Encarou o poder constituído naquele espaço, enfrentou paradigmas e preconceitos enraizados naqueles médicos, para quem a cura significa o adestramento, o enquadramento a uma sociedade que oprime e não liberta. Nise trouxe a liberdade.
O momento em que o filme ilumina as telas, contando essa bela história, talvez seja o momento em que estejamos mais precisando de humanidade. E isso veio, não por acaso, justamente de uma mulher, que mostrou toda a sua força para combater os piores poderes dentro daquela instituição, comandadas por homens brancos. Nise trouxe toda a compreensão de que a vida é muito mais do que resultado. Em certo momento, acredito que da história dela, real, e não só do filme, ela discute com um dos diretores do hospital em relação à cura dos pacientes. Ela, nesse momento, se coloca como capaz de resgatar a vida daqueles corpos que haviam sido abandonados pela medicina, que buscava apenas anulá-los, para que não atrapalhassem a vida dos outros. Ela os trouxe de volta.
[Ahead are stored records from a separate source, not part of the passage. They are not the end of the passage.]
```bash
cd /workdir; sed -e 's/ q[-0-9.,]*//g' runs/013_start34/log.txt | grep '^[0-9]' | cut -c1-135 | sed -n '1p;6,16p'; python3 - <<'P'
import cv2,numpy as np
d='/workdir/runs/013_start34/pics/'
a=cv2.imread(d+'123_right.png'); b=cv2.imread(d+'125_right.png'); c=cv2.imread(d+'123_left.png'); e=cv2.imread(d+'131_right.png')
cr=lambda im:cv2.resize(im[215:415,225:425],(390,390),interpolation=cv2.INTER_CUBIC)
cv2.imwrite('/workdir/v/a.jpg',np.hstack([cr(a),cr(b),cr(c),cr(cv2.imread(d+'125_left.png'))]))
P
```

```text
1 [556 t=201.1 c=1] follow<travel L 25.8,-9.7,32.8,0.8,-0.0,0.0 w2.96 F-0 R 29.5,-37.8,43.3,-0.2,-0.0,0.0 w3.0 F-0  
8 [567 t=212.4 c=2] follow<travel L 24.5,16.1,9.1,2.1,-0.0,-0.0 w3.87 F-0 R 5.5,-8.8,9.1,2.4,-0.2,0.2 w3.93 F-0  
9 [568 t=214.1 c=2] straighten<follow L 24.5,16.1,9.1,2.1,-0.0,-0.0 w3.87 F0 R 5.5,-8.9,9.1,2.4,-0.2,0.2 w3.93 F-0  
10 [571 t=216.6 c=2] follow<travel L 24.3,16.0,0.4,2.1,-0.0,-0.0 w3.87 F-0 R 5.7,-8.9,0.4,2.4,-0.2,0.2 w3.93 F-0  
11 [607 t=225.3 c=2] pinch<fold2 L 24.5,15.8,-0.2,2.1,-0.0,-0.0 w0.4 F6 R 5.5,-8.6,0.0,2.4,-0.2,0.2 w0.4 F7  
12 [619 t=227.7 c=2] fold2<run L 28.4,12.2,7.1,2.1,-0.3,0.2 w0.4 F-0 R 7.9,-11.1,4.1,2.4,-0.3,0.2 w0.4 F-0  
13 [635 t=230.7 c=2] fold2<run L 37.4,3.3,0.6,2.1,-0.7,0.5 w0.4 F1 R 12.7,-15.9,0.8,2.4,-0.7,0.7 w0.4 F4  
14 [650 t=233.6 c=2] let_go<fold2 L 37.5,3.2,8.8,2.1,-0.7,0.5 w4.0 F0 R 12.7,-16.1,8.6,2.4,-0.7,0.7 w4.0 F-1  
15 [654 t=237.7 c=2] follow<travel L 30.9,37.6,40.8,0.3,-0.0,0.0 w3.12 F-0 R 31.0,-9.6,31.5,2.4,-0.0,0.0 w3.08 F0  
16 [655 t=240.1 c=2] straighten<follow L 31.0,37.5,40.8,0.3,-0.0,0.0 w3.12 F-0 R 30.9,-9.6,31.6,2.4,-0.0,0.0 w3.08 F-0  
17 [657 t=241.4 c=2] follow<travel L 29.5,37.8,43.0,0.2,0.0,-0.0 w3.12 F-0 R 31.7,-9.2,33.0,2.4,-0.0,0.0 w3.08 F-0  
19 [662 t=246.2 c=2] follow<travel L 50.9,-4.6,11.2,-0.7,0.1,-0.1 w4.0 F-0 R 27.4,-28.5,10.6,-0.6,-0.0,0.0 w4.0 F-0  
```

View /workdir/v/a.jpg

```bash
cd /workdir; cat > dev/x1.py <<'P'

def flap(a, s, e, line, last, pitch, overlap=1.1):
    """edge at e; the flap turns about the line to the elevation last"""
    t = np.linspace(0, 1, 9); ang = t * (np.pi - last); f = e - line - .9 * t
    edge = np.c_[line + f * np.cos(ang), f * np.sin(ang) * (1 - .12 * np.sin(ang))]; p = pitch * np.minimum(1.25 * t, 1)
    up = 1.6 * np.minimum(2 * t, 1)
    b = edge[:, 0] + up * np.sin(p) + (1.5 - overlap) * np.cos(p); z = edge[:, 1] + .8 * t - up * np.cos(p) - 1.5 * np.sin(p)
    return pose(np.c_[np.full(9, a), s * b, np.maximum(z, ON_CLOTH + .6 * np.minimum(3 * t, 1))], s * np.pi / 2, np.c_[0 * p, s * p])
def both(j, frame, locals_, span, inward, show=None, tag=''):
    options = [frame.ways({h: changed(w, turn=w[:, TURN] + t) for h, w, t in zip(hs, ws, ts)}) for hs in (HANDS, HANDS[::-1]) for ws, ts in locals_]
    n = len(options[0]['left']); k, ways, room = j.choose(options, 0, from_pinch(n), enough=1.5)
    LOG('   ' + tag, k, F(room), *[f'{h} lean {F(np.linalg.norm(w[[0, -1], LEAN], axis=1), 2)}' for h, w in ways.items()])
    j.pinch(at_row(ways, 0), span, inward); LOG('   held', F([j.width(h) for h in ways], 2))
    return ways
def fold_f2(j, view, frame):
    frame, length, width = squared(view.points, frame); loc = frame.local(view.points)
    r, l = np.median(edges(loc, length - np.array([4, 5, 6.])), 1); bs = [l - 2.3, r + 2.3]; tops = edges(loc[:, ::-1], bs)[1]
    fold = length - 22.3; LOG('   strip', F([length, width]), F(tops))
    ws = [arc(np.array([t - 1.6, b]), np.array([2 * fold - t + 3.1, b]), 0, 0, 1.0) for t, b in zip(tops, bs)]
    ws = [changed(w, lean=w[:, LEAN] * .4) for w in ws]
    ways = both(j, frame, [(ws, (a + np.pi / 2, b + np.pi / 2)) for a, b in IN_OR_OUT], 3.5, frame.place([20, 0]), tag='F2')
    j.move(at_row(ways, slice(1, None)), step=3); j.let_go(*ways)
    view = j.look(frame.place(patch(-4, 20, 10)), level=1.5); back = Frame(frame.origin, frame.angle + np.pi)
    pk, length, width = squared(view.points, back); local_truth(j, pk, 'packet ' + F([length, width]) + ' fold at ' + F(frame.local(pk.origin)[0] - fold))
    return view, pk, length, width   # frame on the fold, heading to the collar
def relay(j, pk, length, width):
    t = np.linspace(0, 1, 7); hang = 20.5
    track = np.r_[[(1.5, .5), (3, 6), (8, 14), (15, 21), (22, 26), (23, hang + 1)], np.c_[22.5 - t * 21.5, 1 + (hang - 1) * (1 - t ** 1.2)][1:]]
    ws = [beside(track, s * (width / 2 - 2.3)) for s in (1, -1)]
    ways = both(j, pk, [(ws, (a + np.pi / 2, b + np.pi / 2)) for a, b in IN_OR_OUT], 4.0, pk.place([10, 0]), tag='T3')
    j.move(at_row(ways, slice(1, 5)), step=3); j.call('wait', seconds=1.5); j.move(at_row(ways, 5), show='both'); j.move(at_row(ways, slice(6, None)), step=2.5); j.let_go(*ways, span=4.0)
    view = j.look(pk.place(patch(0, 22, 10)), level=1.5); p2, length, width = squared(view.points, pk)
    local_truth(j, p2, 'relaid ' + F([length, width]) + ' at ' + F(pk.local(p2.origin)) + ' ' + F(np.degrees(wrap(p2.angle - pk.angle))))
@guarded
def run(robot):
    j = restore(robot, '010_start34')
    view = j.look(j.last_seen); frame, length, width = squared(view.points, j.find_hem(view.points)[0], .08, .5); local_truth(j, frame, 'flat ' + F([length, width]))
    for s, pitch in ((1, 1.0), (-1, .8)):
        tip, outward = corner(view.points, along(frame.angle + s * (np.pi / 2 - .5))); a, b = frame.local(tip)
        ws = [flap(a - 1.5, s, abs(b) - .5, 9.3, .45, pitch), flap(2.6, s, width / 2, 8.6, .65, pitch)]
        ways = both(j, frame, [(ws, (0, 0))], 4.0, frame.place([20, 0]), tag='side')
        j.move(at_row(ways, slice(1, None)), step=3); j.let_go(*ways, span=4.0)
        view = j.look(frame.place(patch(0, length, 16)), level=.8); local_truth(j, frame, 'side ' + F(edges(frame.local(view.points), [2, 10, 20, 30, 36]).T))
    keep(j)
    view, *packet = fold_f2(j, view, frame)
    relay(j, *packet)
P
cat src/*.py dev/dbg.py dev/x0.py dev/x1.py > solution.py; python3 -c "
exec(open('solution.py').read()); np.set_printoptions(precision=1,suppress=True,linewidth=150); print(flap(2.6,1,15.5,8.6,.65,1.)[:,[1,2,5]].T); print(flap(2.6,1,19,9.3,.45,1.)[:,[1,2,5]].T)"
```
E como ver esse filme e não lembrar das pessoas que mantém esse sonho vivo? Do belo trabalho do museu do inconsciente que dá continuidade ao sonho de Nise. Pelo pouco que convivi com esse trabalho, posso dizer que seu sonho está muito vivo naquele espaço.
A arte é também expressão do inconsciente, ou daquilo que também se chama alma. O mundo precisa de novas Nises.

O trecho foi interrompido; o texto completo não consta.